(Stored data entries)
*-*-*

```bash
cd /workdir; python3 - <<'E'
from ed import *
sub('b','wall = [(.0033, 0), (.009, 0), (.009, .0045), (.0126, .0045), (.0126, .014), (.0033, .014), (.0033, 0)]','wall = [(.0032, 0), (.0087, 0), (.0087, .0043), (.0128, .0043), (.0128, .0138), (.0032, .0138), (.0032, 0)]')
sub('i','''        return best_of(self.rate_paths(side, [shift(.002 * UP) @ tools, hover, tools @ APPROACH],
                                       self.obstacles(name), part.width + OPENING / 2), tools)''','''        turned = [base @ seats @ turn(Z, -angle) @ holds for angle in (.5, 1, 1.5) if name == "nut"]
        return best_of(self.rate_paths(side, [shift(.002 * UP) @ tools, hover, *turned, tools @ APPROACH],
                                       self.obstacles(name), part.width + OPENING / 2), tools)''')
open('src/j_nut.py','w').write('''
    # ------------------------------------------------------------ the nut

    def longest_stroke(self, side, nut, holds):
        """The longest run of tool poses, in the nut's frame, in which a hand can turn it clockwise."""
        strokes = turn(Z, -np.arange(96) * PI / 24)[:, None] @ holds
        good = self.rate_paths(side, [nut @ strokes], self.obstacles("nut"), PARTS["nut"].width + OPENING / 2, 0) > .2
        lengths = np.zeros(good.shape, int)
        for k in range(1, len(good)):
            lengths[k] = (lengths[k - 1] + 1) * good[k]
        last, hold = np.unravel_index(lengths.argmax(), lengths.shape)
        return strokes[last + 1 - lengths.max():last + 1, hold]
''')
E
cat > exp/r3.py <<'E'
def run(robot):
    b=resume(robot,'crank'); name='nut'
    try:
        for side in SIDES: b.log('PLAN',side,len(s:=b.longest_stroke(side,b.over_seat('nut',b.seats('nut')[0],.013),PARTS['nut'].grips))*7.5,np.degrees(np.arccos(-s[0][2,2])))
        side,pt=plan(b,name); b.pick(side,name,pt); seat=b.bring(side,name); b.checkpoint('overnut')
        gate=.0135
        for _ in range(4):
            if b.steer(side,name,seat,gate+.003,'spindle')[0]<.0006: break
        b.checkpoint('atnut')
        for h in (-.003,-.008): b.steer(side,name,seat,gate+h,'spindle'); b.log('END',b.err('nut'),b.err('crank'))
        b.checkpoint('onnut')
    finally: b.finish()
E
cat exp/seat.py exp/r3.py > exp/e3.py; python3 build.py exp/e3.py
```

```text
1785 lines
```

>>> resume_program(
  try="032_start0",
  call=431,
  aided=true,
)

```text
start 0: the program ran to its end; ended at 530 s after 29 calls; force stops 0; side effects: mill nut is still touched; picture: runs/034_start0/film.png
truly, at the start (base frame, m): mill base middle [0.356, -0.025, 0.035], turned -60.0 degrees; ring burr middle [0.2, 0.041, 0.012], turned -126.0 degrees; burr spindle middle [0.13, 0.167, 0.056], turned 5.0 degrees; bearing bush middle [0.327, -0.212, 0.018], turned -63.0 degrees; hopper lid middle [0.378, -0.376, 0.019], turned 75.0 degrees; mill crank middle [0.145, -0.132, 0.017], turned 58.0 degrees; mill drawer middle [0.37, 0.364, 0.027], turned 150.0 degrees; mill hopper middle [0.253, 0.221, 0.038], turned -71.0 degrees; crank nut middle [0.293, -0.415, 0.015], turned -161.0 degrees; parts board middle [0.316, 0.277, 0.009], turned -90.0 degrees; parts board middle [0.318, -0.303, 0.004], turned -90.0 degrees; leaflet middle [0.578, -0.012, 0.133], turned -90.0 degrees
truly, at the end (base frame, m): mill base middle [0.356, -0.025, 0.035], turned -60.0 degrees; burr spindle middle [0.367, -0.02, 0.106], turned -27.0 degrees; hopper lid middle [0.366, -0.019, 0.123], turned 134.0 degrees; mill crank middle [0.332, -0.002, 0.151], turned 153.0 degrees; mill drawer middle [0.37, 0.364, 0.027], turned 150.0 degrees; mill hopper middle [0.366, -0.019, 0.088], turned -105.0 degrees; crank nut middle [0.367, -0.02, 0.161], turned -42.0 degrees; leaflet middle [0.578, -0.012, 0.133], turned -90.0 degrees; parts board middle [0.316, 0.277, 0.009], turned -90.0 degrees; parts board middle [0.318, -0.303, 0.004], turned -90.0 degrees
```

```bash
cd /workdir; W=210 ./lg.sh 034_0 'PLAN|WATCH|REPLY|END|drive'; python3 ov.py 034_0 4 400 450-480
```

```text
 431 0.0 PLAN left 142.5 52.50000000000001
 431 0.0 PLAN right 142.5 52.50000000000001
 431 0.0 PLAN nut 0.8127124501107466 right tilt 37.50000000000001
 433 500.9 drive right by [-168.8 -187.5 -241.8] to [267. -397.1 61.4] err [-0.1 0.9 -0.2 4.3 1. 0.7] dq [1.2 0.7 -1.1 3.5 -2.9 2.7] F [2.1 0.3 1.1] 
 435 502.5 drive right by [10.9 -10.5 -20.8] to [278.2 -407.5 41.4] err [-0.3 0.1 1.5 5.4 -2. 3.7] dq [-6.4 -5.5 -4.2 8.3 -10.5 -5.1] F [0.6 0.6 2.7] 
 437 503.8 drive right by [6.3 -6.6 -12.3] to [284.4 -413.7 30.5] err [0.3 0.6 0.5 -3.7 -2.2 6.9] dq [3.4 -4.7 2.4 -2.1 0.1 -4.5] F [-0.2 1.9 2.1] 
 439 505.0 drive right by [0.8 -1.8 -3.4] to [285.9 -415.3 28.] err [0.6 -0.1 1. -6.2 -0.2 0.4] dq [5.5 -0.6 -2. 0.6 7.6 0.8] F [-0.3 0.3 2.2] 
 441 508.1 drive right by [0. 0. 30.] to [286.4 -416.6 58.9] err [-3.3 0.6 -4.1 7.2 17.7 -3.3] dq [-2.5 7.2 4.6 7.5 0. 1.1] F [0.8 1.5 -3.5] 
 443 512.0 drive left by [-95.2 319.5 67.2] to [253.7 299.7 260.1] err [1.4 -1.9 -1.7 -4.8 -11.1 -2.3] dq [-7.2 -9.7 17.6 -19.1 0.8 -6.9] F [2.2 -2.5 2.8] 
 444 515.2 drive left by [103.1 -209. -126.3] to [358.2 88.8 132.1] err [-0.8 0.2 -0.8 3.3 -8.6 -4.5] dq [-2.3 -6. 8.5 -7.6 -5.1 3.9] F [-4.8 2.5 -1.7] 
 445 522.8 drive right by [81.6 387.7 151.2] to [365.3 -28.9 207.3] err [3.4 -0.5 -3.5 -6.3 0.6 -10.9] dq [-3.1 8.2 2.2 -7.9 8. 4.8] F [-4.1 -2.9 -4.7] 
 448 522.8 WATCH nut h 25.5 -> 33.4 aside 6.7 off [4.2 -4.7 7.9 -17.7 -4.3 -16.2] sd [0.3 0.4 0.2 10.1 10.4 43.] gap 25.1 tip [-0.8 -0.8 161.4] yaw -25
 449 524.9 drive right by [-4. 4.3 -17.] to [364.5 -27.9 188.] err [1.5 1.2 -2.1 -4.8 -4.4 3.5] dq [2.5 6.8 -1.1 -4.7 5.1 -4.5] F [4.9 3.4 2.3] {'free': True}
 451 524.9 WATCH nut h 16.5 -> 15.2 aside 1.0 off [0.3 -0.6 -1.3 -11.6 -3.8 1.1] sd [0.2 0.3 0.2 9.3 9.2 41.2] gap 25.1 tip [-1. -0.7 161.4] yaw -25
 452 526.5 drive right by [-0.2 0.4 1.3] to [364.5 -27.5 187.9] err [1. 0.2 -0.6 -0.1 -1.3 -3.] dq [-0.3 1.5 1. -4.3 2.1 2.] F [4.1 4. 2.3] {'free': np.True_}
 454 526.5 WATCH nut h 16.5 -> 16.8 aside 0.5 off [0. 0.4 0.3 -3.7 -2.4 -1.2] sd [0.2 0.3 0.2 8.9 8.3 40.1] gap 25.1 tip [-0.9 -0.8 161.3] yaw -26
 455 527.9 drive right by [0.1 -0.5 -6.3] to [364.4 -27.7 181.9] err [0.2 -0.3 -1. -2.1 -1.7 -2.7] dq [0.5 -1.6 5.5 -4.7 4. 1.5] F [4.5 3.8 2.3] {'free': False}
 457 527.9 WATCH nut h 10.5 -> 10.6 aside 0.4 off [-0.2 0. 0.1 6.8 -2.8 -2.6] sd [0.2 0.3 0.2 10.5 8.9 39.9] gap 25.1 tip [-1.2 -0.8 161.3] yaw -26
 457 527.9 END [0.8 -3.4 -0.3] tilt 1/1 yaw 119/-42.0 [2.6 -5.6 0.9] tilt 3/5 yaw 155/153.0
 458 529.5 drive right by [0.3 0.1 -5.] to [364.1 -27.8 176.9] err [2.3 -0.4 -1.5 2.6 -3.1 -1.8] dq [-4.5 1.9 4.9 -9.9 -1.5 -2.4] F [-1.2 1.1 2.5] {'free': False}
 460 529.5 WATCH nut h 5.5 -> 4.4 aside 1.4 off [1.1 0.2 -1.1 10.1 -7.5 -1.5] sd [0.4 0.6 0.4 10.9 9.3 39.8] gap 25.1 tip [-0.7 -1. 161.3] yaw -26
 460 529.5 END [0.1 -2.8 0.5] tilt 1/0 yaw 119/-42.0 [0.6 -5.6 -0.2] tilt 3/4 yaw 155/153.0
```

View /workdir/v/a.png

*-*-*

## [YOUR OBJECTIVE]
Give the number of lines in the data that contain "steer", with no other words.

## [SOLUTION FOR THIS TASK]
2